Les jeunes sont toujours sensibles à qui leur fait confiance. C’était là l’un des points forts de Jean-Paul II. François marche sur ses traces, un peu plus paternel peut-être. Ce « pape du bout du monde » invite les jeunes, « à qui Dieu fait confiance », à aller « aux frontières de l’humanité », vers les couches humaines laissées pour compte par une civilisation matérialiste qui écrase tout sur son passage et ne fait pas de quartier.
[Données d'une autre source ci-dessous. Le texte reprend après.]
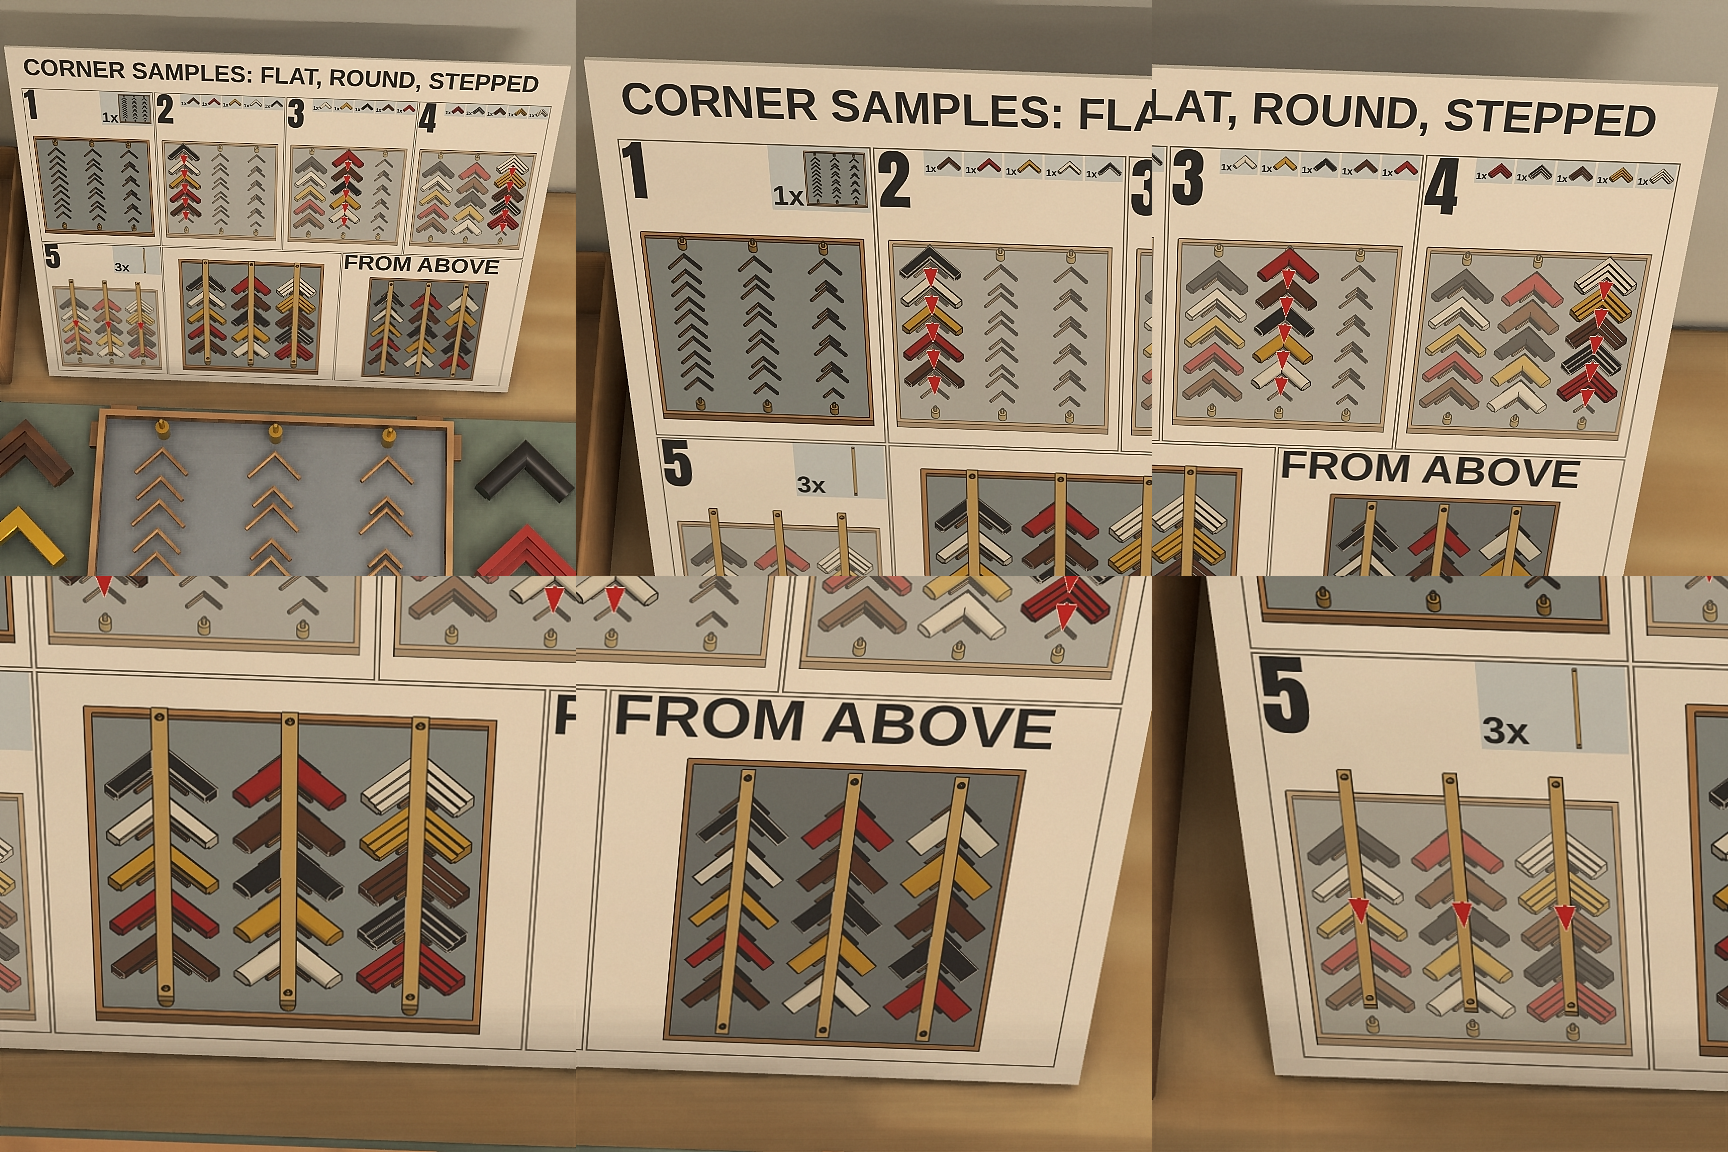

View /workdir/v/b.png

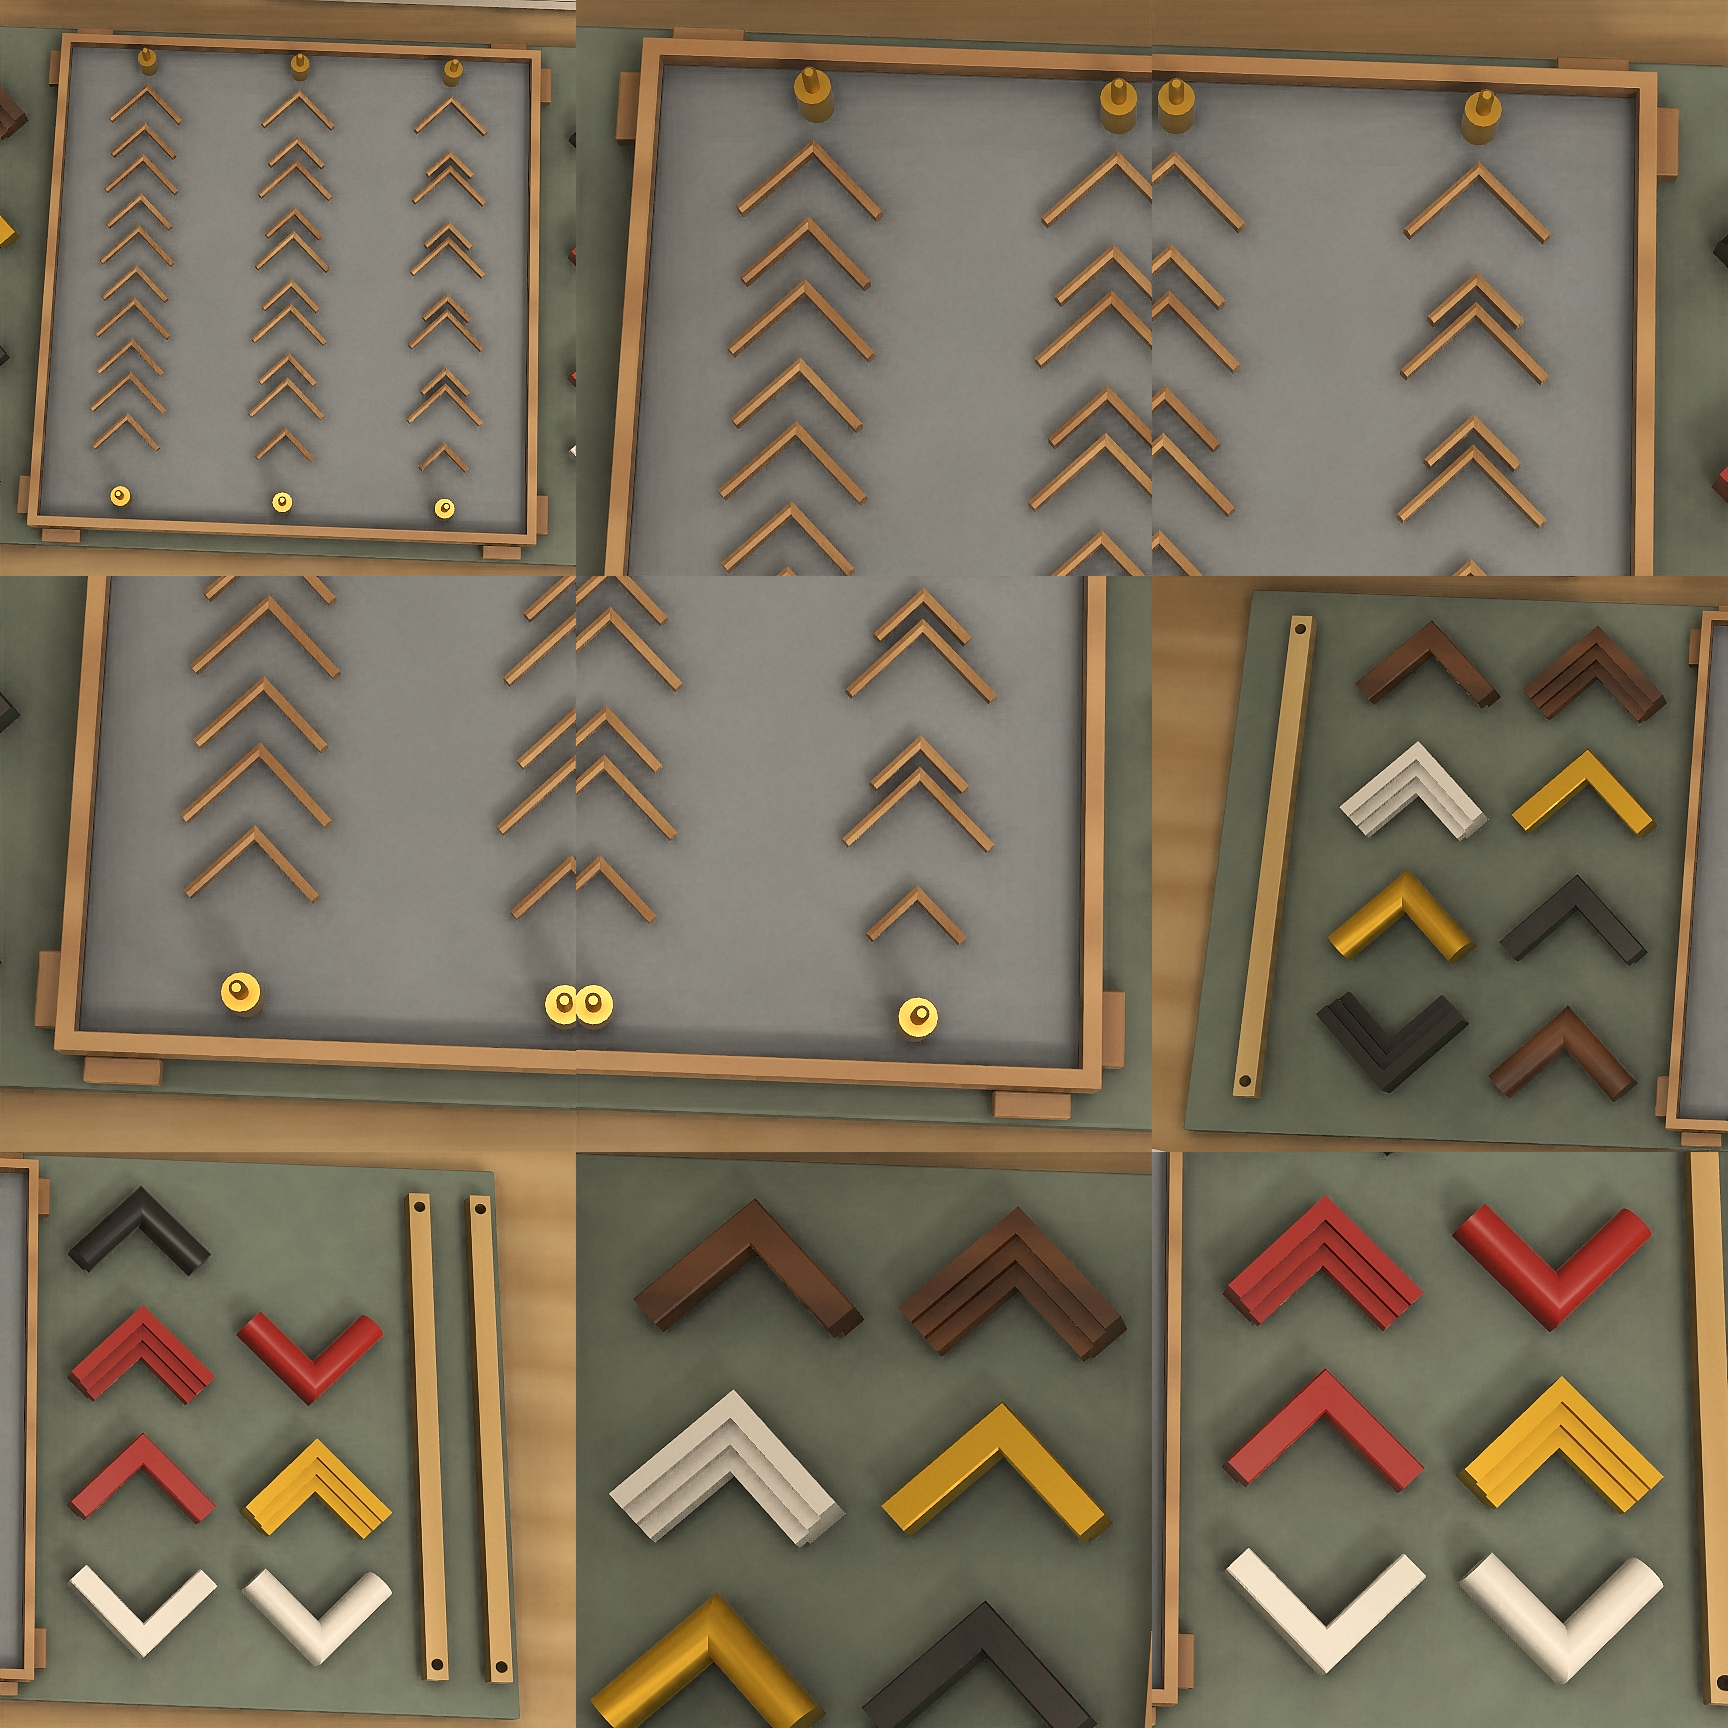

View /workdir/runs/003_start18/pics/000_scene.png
« Allez, faites des disciples de toutes les nations », le « grand envoi » en mission du Christ à ses apôtres et disciples est le thème-clé de ces JMJ. Aller aux frontières, c’est d’abord aller au bout de sa propre zone de confort pour protéger les droits des exclus, des marginalisés, des prisonniers, pour créer un monde plus fraternel. Nous savons que la faim et la soif de justice n’attendent pas, a lancé François, accueilli lundi par la présidente brésilienne. La phrase pourrait servir d’avertissement au chef de l’État brésilien. On sait bien que l’exigence de justice et de dignité, notamment dans le domaine des transports, et les dépenses jugées excessives faites en prévision du Mondial de football et des Jeux olympiques de 2014, ont poussé dans la rue, en juin, des centaines de milliers de Brésiliens. Aux grandes causes de la justice, l’Église doit toujours répondre présent. Aller aux frontières, c’est aussi pour les jeunes aller au bout de leurs propres convictions, dans l’assurance que le Christ les y attend, et qu’il ne les décevra pas.

Rivalité entre les Églises ?
Une dernière remarque s’impose, avec l’ouverture des JMJ aujourd’hui. Quelques jours avant de renoncer à sa charge, Benoît XVI, que François a été saluer avant son départ pour Rio, s’était exprimé sur Vatican II en affirmant qu’il y avait eu deux conciles, celui des médias et celui de la foi. Le monde a perçu Vatican II « à travers les médias », a-t-il fait observer. Et alors que « le Concile des Pères se réalisait à l’intérieur de la foi », celui des journalistes « se réalisait à l’intérieur des catégories des médias d’aujourd’hui », c’est-à-dire dans une herméneutique « politique “qui voyait une” lutte de pouvoir entre les divers courants dans l’Église ».
Cette dichotomie se renouvelle aujourd’hui avec les JMJ. La presse souligne à l’envi que l’Église catholique au Brésil perd du terrain face aux Églises évangéliques. Il s’agirait cette fois d’une « lutte de pouvoir au sein du Christianisme ». Mais il faut garder à l’esprit que cette approche est anachronique et ne rend compte que très superficiellement de la réalité. Il est notoire, en effet, que les feux de paille du « télévangélisme » ne durent pas longtemps. Par ailleurs, l’Église catholique a toujours su « retenir ce qui est bon » de ce qui se passe ailleurs. Mais tout comme elle pourrait être encouragée à une pastorale moins méfiante des charismes, elle sait aussi qu’elle est gardienne d’un « dépôt », d’une tradition indispensable aux archipels des Églises évangéliques. En fait, les Églises de toutes les dénominations avancent désormais vers un « œcuménisme de convergence » qui pourrait parfois connaître des haltes, ou d’apparentes régressions, mais qui ne refera jamais plus marche arrière.